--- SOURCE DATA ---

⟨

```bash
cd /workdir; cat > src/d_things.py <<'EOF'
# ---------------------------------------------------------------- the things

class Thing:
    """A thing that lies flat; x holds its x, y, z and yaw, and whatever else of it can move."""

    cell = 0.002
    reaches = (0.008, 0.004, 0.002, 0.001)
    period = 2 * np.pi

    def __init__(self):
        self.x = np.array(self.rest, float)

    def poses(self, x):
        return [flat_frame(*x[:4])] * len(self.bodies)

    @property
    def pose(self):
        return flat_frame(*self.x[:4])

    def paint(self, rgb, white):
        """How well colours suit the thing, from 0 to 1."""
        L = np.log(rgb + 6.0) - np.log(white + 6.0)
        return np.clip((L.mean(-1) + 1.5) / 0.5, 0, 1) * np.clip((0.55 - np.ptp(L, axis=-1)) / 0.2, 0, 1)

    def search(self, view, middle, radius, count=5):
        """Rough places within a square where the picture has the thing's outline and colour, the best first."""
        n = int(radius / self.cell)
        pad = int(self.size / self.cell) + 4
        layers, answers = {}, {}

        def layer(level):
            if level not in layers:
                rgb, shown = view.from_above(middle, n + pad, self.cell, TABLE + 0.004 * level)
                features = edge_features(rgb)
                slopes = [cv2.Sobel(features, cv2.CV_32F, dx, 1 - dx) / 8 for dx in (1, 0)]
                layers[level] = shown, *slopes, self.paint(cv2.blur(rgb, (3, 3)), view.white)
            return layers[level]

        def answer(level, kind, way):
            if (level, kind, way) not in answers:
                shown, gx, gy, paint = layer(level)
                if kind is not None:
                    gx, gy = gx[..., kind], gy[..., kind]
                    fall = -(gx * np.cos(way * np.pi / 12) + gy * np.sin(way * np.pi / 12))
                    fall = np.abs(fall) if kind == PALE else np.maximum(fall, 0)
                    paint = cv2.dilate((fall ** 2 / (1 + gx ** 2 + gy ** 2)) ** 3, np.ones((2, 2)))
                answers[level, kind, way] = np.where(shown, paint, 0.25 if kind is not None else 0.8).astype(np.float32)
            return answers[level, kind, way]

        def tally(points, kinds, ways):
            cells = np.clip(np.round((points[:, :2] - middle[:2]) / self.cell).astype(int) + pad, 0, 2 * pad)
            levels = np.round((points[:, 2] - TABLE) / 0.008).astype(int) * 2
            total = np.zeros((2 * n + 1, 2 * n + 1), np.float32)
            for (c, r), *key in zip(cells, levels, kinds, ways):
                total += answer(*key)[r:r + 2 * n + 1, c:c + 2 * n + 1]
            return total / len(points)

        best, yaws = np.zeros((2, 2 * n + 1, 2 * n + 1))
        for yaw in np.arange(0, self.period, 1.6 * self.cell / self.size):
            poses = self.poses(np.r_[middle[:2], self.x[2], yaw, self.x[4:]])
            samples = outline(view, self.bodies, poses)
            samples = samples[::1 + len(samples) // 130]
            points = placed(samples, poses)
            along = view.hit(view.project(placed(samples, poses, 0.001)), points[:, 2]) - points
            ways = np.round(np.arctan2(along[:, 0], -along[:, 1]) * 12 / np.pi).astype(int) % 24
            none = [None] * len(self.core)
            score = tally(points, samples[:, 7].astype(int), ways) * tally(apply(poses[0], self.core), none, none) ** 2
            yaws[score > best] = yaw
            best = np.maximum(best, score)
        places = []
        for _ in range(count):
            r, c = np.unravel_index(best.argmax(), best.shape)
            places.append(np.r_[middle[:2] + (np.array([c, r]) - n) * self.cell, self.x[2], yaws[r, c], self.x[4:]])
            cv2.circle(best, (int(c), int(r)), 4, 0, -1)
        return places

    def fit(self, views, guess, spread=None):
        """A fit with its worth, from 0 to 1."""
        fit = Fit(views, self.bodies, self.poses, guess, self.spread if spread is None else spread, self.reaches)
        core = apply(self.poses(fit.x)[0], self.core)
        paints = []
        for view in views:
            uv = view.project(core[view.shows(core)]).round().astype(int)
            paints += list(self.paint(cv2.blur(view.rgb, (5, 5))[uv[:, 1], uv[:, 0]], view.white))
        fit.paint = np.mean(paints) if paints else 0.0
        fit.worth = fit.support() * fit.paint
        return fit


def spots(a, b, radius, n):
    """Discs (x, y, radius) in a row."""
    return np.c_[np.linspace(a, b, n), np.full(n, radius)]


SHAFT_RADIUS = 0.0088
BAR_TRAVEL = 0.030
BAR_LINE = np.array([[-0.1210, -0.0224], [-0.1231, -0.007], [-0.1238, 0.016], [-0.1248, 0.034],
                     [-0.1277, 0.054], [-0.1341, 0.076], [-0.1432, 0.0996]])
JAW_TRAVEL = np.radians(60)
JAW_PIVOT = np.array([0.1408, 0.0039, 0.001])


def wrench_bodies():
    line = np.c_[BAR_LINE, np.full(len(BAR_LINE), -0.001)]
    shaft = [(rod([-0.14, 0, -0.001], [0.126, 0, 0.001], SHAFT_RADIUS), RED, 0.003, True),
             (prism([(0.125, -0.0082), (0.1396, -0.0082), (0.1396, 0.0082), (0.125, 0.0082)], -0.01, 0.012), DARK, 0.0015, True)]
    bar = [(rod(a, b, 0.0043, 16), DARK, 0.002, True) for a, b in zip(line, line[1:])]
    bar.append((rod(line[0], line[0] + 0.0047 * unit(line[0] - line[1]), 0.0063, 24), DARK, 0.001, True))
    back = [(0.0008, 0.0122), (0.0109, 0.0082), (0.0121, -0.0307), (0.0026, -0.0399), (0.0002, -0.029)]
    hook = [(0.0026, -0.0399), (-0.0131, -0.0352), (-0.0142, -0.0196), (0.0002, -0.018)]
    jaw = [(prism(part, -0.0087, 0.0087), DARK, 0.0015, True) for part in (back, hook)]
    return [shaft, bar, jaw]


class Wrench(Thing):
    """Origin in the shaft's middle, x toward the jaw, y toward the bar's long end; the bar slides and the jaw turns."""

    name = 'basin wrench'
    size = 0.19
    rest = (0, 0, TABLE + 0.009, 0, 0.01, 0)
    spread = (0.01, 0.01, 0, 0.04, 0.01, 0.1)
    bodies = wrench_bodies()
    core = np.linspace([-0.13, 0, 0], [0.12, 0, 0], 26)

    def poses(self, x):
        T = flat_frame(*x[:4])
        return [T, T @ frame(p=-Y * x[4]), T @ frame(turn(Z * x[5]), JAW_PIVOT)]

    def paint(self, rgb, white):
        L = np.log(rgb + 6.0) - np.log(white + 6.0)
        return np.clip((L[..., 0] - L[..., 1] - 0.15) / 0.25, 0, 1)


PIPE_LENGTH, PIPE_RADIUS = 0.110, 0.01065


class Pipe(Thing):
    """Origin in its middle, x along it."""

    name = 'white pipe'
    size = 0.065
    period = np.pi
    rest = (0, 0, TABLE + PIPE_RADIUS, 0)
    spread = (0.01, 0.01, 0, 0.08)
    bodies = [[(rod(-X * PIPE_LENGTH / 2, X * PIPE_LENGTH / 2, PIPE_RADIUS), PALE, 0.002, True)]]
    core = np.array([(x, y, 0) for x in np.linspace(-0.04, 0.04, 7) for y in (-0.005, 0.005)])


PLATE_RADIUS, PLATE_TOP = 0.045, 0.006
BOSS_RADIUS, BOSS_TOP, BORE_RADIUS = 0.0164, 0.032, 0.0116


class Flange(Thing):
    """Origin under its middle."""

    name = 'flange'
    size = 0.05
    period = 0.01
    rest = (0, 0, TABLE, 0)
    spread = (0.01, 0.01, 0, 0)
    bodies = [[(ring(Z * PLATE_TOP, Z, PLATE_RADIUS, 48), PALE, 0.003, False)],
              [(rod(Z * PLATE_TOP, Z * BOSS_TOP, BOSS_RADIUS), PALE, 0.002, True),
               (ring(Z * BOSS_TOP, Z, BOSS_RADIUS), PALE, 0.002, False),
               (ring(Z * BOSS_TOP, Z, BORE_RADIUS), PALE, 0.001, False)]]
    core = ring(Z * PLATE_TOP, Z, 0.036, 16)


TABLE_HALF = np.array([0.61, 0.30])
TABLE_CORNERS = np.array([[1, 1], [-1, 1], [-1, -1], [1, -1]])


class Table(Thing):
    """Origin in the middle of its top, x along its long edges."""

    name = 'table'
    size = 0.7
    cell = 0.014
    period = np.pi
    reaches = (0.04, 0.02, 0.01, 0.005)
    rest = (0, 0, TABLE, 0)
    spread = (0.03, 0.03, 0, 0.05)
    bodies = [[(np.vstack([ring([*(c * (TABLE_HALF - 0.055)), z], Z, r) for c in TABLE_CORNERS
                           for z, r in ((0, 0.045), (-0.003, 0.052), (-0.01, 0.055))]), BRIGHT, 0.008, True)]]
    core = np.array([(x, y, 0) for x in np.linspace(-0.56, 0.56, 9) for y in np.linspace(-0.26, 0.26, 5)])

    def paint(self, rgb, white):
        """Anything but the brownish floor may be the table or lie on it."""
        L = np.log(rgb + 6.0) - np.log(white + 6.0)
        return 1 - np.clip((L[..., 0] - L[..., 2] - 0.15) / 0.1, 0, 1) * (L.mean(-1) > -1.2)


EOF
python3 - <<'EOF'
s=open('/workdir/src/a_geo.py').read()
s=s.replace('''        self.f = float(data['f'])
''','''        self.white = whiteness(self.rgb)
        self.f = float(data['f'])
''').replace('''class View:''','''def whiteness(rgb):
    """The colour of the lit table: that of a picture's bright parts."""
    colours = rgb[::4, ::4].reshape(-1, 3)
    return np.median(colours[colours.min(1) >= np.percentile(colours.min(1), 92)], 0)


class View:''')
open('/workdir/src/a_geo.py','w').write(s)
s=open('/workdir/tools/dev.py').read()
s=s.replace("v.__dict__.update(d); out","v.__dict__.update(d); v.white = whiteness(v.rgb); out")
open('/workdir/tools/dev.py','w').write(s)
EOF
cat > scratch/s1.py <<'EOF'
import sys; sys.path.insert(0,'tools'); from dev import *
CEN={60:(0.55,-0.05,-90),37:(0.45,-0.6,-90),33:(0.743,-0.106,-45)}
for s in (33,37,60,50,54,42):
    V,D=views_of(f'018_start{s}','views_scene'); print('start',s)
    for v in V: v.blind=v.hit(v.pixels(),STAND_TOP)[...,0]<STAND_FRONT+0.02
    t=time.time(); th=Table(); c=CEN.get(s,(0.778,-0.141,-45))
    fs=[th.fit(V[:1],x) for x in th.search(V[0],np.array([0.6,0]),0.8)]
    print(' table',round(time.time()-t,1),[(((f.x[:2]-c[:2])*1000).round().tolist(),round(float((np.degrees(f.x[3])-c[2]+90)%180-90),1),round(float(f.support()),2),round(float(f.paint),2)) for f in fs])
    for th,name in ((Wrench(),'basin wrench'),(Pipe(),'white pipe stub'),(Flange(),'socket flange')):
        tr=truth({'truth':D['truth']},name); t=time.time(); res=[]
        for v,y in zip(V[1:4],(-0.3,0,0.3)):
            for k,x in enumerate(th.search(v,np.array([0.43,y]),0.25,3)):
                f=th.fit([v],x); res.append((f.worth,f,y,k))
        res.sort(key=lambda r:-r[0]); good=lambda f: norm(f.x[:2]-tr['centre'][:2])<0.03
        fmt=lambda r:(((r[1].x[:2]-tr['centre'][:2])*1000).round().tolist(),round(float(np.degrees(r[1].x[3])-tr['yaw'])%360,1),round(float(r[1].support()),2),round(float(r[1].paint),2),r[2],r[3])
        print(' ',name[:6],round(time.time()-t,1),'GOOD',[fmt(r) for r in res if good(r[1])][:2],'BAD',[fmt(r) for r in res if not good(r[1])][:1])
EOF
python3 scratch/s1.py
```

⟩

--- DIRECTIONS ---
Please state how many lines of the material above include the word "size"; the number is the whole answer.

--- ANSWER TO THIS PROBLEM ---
6